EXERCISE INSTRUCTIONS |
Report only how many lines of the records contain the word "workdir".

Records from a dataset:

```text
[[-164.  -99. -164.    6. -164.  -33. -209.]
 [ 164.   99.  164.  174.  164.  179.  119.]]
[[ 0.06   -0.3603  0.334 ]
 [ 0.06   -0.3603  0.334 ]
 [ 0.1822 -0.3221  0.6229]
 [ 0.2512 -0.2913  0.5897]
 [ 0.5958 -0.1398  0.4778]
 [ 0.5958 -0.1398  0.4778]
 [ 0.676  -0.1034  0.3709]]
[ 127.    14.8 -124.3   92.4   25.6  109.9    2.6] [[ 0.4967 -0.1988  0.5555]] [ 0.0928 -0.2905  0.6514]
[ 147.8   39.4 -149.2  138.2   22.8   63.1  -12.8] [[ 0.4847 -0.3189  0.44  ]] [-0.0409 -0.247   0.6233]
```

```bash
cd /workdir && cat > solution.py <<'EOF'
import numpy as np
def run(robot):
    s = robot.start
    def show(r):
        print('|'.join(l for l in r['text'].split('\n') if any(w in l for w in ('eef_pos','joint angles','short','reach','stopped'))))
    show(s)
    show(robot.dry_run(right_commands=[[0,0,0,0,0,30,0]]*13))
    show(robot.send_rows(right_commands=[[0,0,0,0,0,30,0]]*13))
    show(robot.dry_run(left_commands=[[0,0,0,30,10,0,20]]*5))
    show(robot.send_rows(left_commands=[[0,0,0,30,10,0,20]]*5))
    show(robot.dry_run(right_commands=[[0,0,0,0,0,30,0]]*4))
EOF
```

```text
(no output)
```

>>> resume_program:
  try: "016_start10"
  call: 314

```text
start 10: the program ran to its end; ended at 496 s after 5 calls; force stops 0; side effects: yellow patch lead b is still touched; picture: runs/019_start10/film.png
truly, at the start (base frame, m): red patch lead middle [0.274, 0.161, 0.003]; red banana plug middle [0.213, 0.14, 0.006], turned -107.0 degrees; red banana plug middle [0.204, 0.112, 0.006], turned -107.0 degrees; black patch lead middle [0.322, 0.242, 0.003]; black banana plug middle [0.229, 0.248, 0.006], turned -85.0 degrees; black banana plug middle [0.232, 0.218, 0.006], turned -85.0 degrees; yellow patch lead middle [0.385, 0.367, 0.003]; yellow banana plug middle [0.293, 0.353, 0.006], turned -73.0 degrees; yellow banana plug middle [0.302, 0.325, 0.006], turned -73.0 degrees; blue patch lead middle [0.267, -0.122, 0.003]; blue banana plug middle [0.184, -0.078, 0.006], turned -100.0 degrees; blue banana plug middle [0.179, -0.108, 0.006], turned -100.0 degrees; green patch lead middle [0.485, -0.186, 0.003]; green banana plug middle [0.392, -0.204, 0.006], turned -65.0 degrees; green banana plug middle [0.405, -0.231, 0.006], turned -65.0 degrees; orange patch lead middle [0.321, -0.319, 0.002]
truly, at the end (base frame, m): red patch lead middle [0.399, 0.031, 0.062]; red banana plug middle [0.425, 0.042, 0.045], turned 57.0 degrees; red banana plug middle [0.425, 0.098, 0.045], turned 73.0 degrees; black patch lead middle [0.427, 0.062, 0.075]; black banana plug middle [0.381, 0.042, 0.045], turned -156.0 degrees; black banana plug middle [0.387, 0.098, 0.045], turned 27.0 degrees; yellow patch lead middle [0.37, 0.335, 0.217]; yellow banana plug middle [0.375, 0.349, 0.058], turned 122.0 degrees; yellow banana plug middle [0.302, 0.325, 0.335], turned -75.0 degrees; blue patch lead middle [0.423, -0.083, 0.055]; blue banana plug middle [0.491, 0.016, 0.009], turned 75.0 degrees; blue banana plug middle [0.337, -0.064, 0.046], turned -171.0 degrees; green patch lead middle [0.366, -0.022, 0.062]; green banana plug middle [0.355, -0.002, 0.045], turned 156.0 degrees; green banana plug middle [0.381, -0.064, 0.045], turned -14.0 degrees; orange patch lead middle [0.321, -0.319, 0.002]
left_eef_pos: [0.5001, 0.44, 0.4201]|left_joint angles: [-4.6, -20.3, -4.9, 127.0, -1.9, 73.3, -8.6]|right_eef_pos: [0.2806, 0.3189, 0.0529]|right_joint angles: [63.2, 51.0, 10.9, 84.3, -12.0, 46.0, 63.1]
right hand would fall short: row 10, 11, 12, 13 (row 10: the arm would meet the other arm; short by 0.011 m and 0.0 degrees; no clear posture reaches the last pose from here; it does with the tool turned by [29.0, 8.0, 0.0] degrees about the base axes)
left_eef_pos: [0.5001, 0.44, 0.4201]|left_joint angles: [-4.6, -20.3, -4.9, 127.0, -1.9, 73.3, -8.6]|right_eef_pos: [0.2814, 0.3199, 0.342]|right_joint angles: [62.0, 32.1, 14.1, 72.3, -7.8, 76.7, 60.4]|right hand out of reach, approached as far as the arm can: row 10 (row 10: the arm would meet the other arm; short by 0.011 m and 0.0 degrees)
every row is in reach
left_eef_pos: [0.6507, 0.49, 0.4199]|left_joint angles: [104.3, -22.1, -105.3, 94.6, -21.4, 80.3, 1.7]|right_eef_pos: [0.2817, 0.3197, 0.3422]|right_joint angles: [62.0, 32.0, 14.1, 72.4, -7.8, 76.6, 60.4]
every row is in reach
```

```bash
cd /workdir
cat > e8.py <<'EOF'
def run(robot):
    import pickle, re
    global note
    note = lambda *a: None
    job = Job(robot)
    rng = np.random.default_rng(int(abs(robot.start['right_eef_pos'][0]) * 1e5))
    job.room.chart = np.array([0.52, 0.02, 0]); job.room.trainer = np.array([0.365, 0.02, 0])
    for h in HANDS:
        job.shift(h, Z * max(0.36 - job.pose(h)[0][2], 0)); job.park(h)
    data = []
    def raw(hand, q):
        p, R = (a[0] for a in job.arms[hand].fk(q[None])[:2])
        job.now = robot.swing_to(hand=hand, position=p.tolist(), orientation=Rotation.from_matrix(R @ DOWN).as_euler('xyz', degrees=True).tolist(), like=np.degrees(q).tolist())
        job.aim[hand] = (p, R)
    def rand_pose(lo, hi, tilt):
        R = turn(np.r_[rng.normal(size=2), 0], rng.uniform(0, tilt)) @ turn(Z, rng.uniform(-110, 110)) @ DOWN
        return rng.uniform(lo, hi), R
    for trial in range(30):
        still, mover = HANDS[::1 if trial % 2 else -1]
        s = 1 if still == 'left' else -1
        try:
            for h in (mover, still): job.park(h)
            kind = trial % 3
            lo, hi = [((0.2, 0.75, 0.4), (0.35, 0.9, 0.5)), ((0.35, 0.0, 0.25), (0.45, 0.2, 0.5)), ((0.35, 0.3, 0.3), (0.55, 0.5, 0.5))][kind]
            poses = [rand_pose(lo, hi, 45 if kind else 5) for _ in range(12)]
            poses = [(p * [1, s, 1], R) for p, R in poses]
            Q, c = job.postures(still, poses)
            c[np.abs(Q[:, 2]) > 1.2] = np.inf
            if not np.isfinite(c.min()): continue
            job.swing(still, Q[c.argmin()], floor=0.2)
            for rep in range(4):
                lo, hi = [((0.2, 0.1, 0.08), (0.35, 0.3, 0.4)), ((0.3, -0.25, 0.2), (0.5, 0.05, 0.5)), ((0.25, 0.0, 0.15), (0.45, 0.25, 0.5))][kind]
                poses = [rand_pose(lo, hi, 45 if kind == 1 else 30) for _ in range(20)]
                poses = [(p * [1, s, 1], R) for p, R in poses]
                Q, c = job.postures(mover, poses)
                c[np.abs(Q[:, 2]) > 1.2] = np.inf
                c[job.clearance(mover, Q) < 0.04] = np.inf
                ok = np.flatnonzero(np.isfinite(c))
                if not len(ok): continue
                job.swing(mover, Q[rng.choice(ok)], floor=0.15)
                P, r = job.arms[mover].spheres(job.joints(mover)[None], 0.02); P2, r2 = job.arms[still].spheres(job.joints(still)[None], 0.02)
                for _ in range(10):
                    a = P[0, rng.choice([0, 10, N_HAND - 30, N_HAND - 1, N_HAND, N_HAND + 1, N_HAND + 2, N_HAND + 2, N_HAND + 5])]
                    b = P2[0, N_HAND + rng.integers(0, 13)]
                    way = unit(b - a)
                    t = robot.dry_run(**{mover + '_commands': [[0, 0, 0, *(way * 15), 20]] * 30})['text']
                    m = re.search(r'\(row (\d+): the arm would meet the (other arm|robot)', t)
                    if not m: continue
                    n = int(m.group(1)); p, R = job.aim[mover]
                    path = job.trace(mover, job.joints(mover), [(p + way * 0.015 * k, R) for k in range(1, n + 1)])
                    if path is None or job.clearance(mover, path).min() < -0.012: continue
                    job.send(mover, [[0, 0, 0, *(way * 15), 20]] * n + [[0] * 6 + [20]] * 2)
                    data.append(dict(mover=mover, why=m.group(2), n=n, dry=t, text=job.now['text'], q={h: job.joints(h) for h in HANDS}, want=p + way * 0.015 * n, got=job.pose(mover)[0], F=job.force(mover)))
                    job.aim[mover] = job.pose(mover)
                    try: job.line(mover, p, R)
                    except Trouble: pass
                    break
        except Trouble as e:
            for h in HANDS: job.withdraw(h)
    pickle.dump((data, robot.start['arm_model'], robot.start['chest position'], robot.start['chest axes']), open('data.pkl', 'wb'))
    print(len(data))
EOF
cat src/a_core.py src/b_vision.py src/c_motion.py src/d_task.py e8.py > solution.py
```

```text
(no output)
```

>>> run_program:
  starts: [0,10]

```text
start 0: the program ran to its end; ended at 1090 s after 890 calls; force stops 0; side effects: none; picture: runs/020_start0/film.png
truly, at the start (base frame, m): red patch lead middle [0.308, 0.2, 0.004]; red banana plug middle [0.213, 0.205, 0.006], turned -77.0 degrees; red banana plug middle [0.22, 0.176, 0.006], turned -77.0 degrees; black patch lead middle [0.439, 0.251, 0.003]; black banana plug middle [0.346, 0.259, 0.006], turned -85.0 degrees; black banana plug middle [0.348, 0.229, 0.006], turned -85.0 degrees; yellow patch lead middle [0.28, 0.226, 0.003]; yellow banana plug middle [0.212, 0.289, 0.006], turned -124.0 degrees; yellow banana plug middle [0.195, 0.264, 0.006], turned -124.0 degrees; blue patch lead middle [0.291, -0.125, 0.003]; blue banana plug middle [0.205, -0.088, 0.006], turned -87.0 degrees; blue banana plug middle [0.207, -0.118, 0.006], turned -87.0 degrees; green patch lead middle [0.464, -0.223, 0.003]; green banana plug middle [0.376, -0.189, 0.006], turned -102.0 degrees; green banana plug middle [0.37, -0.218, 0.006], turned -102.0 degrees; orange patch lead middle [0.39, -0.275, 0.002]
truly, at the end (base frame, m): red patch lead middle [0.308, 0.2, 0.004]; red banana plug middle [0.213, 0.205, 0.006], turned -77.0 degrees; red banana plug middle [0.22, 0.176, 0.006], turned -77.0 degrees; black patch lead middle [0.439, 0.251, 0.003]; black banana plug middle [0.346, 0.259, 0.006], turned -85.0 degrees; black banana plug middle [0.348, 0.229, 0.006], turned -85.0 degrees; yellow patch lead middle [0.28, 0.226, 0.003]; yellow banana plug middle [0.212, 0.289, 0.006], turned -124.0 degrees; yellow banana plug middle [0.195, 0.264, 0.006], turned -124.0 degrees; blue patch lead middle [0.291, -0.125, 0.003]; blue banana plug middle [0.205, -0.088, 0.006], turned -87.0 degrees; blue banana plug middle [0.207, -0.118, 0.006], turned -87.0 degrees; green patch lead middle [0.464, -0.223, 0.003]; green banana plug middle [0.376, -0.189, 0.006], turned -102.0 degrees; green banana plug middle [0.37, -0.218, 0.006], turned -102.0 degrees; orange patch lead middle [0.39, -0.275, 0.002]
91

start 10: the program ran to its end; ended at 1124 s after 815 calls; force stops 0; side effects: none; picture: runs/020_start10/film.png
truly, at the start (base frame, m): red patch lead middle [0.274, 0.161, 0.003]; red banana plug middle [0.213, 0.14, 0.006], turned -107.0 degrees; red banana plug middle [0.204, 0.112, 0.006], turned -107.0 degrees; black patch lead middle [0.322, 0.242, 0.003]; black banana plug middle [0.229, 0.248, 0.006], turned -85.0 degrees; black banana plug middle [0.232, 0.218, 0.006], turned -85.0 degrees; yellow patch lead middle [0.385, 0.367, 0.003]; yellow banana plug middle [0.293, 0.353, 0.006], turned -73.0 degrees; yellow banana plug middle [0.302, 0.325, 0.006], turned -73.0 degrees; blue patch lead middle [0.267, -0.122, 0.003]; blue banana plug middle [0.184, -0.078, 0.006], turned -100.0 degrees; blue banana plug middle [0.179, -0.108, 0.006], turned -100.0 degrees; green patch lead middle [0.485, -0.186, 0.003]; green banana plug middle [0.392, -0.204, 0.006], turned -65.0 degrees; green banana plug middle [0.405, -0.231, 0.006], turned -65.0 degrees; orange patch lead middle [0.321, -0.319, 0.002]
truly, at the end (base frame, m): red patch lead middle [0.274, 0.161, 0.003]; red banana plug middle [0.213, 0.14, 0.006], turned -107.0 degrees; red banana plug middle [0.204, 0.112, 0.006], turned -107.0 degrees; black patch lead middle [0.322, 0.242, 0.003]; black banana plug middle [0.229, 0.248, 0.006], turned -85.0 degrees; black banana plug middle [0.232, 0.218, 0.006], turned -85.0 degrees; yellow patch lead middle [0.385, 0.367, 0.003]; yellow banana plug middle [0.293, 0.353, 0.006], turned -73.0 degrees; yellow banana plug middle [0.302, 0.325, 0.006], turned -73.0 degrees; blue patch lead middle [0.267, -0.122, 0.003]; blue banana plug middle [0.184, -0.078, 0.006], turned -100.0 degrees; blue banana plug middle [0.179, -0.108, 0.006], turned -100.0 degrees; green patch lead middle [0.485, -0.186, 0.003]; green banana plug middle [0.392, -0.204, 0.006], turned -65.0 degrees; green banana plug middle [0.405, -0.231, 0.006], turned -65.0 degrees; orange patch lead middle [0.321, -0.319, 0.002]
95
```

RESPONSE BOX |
2